Learning to surf is a rite of passage for many beachside Aussies, and Charlie’s childhood was no exception, despite the fact she has a prosthetic left leg.

The Beach is a Way of Life

Growing up in the Northern Beaches of Sydney, everyone naturally gets a taste for salt water and becomes a water baby in one way or another. Maybe it happens when you learn to swim, enjoy picnics on the beach, start your Sunday morning at Nippers, or learn how to surf. The beach and water surround you, and play a massive part in your Aussie coastal life. 

When it comes to H2O, my parents pushed me into swimming, the beach, sailing, and surfing. The surf club culture was massive in my family. My Mum’s side of the family was well known at the local surf club and within the town where she grew up. My Dad loved sailing, and so did my Mum’s Dad. The water has been a big part of my life and always will be. 


Growing Pains

When I was born, I was missing the fibula in my lower left leg, which would cause a defect in my growth. When the fibula is missing, that limb grows slower, the legs don’t align, and the leg is much weaker, making it nearly impossible to walk on. 

Thankfully, my parents decided that I’d have my foot amputated when I was 18 months old. This way, I’d have the opportunity to have an active childhood and life ahead of me.

If I didn’t have the amputation, I’d be a completely different person, and my life would’ve turned out very differently. I would’ve been in and out of hospital and possibly not been able to walk. But, as it is, I was around two years old when I started to walk in my first prosthetic.


Treading Water

Growing up as an amputee, society tends to expect you to live an active sporty lifestyle and to grow up to eventually become a Paralympian. This never spoke to me; I just knew I loved the water. 

My parents started me in swim school as soon as they could. On the weekends, my family would be at the beach enjoying the sun. We lived and breathed the ocean. It was my happy place for most of my childhood.  

When I started spending Sunday mornings at Nippers, I found it hard, as it focused more on running. I was a swimmer.

Being a young amputee and running on the sand against sporty, non-disabled kids meant I was slow. This changed how I felt about the beach. It became a competitive landscape instead of my safe place. 

From there on, the water became a place of competition, and because of that societal stereotype to become a Paralympian, I was at swim meet-ups for kids with disabilities on weekends and eventually became a state-level swimmer. It was a fantastic achievement. But, it felt like something was missing.

Read more: Low on Legs, High on Determination – My Journey to Becoming an Adaptive Climber

One Foot Surfing

One year for Christmas, I was given a foam surfboard. I was so excited when I saw it under the tree, and that very day my Dad was pushing me on waves, and I started my journey to learn to surf. Surfing was a challenge for me. Not everyone has to learn to surf on one leg. 



In 2008 there was a surf day with the group Disability Support Services, held at Collaroy, my hometown beach. This was an inspiring day to see people with disabilities learning to surf and giving it a go. After that, I was so determined to try surfing for real. 

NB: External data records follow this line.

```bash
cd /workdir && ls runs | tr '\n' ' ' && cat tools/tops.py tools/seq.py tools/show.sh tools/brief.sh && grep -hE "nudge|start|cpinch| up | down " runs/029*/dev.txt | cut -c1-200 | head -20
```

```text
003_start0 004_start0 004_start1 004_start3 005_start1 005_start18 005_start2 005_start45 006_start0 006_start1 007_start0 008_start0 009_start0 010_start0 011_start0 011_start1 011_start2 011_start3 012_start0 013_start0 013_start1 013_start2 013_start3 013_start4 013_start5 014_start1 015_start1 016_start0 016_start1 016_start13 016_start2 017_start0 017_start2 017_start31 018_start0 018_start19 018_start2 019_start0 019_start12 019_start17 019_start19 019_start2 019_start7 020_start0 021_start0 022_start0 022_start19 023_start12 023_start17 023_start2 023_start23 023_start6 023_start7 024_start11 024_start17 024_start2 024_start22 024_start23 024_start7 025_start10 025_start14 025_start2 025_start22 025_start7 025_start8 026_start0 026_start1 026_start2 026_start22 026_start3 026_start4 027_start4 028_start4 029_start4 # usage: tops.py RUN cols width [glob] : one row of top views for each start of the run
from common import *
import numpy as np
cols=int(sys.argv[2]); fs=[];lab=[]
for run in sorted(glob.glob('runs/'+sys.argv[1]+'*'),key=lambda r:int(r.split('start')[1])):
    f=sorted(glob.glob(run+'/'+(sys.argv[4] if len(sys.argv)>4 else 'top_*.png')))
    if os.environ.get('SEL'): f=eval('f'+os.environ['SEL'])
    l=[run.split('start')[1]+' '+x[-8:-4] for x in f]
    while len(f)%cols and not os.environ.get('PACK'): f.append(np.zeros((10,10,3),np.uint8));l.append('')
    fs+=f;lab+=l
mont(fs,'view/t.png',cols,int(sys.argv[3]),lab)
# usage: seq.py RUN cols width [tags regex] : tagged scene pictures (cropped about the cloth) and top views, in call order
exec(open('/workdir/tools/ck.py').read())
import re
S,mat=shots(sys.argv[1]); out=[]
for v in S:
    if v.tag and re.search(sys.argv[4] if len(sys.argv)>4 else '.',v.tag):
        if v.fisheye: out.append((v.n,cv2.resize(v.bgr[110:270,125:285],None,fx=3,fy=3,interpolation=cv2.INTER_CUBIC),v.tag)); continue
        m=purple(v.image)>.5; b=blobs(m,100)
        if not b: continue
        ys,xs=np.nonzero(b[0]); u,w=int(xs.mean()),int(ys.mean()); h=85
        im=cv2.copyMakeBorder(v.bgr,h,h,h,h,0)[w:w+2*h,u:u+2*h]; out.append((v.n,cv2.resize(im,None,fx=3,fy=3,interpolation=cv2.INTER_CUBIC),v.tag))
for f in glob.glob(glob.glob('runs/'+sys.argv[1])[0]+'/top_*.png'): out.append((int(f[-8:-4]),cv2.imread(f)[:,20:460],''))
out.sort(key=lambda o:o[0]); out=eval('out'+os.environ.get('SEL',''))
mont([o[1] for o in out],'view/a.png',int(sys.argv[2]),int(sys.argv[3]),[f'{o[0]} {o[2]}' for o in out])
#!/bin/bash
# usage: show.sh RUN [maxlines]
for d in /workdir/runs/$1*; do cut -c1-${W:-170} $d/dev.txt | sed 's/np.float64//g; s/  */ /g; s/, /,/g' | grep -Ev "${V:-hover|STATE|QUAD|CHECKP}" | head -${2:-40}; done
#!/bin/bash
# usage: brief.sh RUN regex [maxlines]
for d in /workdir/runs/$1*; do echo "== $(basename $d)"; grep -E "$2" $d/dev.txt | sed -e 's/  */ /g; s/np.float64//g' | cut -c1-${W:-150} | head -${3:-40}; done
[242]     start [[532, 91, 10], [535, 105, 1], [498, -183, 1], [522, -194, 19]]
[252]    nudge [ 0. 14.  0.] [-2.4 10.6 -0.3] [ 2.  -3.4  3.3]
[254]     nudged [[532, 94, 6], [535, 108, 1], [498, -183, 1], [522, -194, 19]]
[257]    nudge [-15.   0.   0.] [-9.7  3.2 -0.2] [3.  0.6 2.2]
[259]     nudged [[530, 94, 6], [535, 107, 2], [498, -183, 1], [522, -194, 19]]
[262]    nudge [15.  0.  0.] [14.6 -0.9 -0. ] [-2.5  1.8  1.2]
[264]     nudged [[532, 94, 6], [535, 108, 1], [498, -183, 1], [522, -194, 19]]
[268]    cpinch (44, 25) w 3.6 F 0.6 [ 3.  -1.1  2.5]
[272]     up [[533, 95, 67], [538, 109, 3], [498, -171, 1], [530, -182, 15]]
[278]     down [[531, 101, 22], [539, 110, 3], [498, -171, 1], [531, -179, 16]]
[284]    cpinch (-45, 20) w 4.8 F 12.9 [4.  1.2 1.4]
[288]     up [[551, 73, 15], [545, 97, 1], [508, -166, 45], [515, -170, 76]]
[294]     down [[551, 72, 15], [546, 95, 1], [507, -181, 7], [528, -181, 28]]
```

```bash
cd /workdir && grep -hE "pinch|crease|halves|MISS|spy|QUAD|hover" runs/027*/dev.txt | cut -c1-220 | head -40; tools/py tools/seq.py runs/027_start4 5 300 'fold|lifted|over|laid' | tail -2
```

My parents put me in lessons at Manly Surf School and I’d take part in their holiday programs so I could learn properly. Once the holidays were wrapped up, I was involved in their after-school programs, which I did along with my squad swimming.  

For my 12th birthday, I was given my first fibreglass surfboard. It was a shortboard, and I was excited to try it out. I was fortunate that my parents planned surf trips during the school holidays. We’d go to Crescent Head, Byron Bay, down south to Mollymook and even Hawaii! 

Rip Curl Surf Day

One day, Rip Curl hosted an event at the Manly Surf School, where famous female surfers came to visit. Bethany Hamilton was one of these surfers and she was my idol. 

She was the first athlete I looked up to.

I admired Bethany’s grit and determination to keep surfing and find a way to surf despite her disability. I related to her determination, and I wanted to be like her. 

I was fortunate enough to meet her and many other famous surfers like Tyler Wright and Alana Blanchard. They all ended up signing my prosthetic leg!

Read more: 10 Questions With Tyler Wright

The Ocean is Where I Feel Free

When my surfing was kicking off, it was around the time my first lot of NDIS funding came through, so my prosthetist worked on creating a leg that was designed for surfing. 

It’s shorter than my right leg, making it easier to move my leg up to the front of the board, and I remain in a crouched position. I still use this prosthetic when I go out for a surf today. I was so thankful for the funding and the brains of my prosthetist for creating this opportunity for me. 

Catching some small waves on my McTavish Fireball longboard has become something that I enjoy from time to time again. I don’t surf as much as I’d like to, but I always find a way to be in the ocean. The ocean is my home and it keeps me grounded. It is, and forever will be, my happy place.